In the coronavirus pandemic, we have also learned that even the most effective government affairs and public relations efforts can’t solve policy problems if an organization is fundamentally at-odds with lawmakers on important issues. And worse, if they’re unprepared or unable to remedy those differences, they can be caught flat-footed in an emergency.

We saw this clearly with the federal response to the cruise industry, whose executives had been among the most outspoken about their desire for aid in the coronavirus legislative package. While President Donald Trump heaped praise upon the industry in his daily coronavirus press conferences, bipartisan opposition emerged, with lawmakers from both parties expressing frustration that cruise companies were demanding a bailout from American taxpayers while maintaining their headquarters in countries like Panama, Liberia, and Bermuda to avoid U.S. taxes and regulations. Many lawmakers felt that extending relief to organizations with such practices would be unfair to industries who paid U.S. taxes and lived under U.S. laws and regulations. This skepticism left cruise companies seemingly unprepared to make the case for support in the stimulus package.
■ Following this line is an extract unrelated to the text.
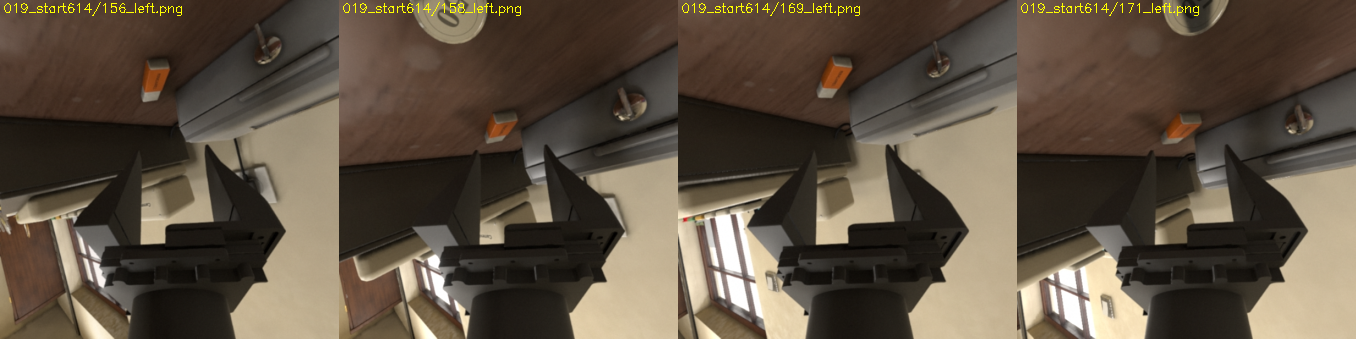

The denial of aid stood in stark contrast to the airlines, who faced demands from House Democrats to accept aggressive carbon emission reductions if they wanted aid. Airlines had launched large-scale awareness campaigns prior to the coronavirus about their efforts to cut emissions. Anticipating this vulnerability helped them keep these demands from becoming a part of the recovery legislation. cruise companies have made no such promises to the public.

The Bottom Line

Consistent investments in government relations matter. Companies and coalitions who prioritize these efforts not only accomplish long-term policy aims but also remain poised to tackle new challenges as they arise. And public affairs professionals must anticipate potential roadblocks to policy goals and find ways to navigate around them, especially in times of crisis.